Около полуночи, когда в кабинете остались только Бернат и генерал, Геза сказал:
— По сведениям, какими я располагаю, арестовано более семи тысяч человек. Более двух тысяч уже казнено. Это покушение оказалось равносильно безумству. Несчастные тешили себя иллюзией, что, если им удастся убить фюрера, англосаксы пойдут на заключение сепаратного мира с Германией.
— Это была не иллюзия, — заметил Хайду. — Они получили соответствующие гарантии.
— От кого? — нервно спросил Бернат. — Быть может, от какого-нибудь безответственного офицера английской или же американской секретной службы, но только не от правительств. Поймите вы в конце концов, что они отождествляют Германию с Гитлером.
— Это неправда.
— Аттила, той Германии, которая могла бы противодействовать Гитлеру, не существует. Пойми же ты это наконец. Граждане той Германии ждут своей смерти в концлагерях. Я знаю, что ты никогда не любил разговоров о концлагерях. Ну и черт с тобой!

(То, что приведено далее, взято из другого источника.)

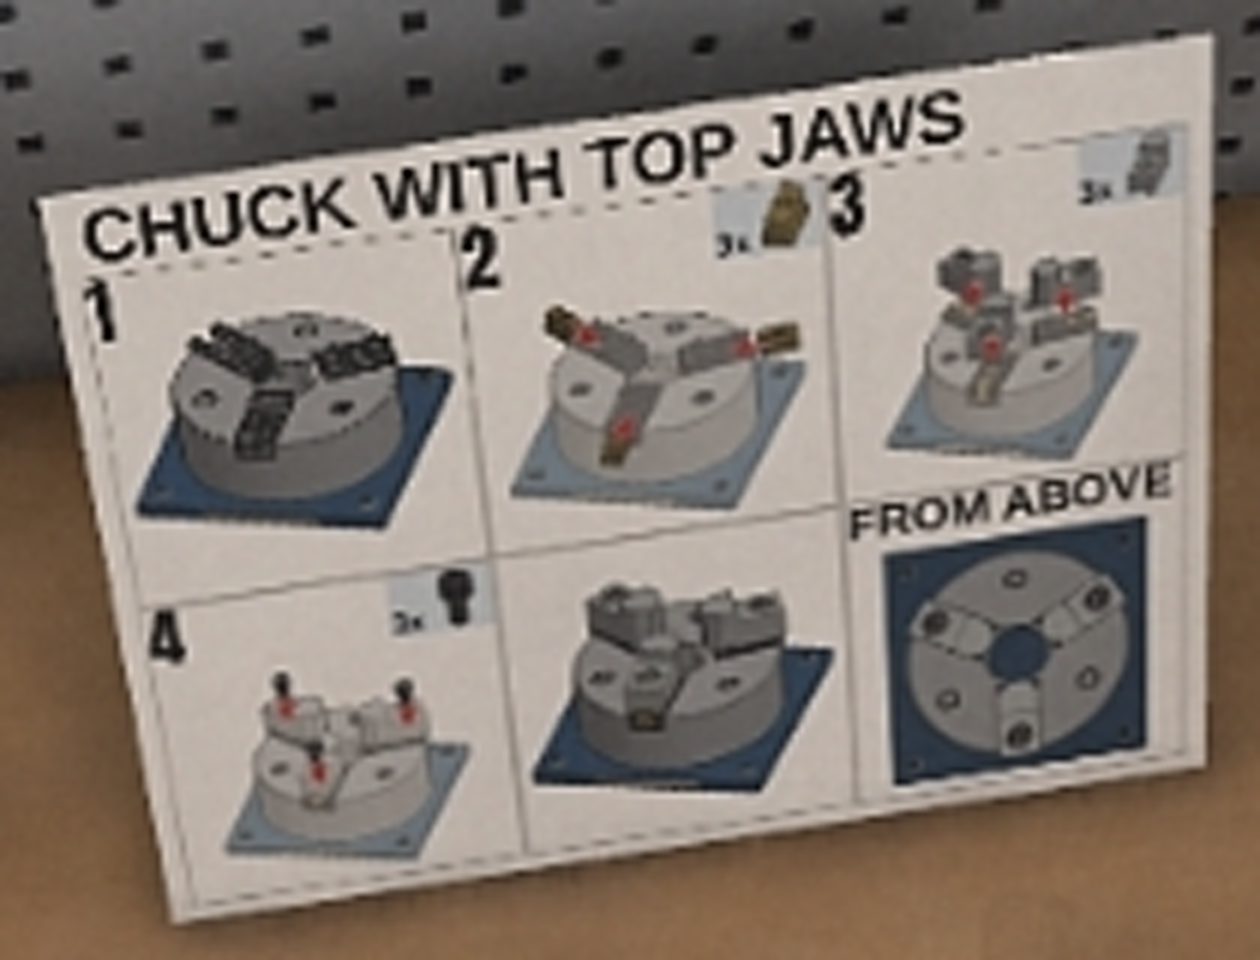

Но когда-то же нужно о них говорить. Неужели вы на самом деле думаете, что Запад, видя возмущенное преступлениями нацистов человечество, снизойдет до того, что начнет переговоры о заключении сепаратного мирного договора с Германией и сядет за стол переговоров с теми генералами и полковниками, которые всего-навсего намеревались ликвидировать Гитлера, но отнюдь не систему концлагерей?
Хайду встал и, подойдя к окну, посмотрел на усыпанное звездами небо.
— Геза, я откровенно тебе говорю, что я не верю в такие сказки. Это просто невозможно.
— Понятно... — промолвил Бернат с сожалением. — Конечно, можно ни во что не верить. Это успокаивает и очень удобно. Однако независимо от этого факт остается фактом. Вчера я своими глазами видел один документ — фотокопию донесения некоего бригаденфюрера СС своему шефу. Надеюсь, что в скором времени эта копия будет обнародована...
— А о чем говорилось в том донесении?
— О том, как в ораниенбургском концлагере всего за каких-то полгода было истреблено семьдесят тысяч человек из общего числа в сто тридцать иметь тысяч узников.
Генерал закрыл окно.
— Уж не хочешь ли ты мне доказать, что образованный народ с древней культурой может организованно и безо всяких оснований уничтожать миллионы людей?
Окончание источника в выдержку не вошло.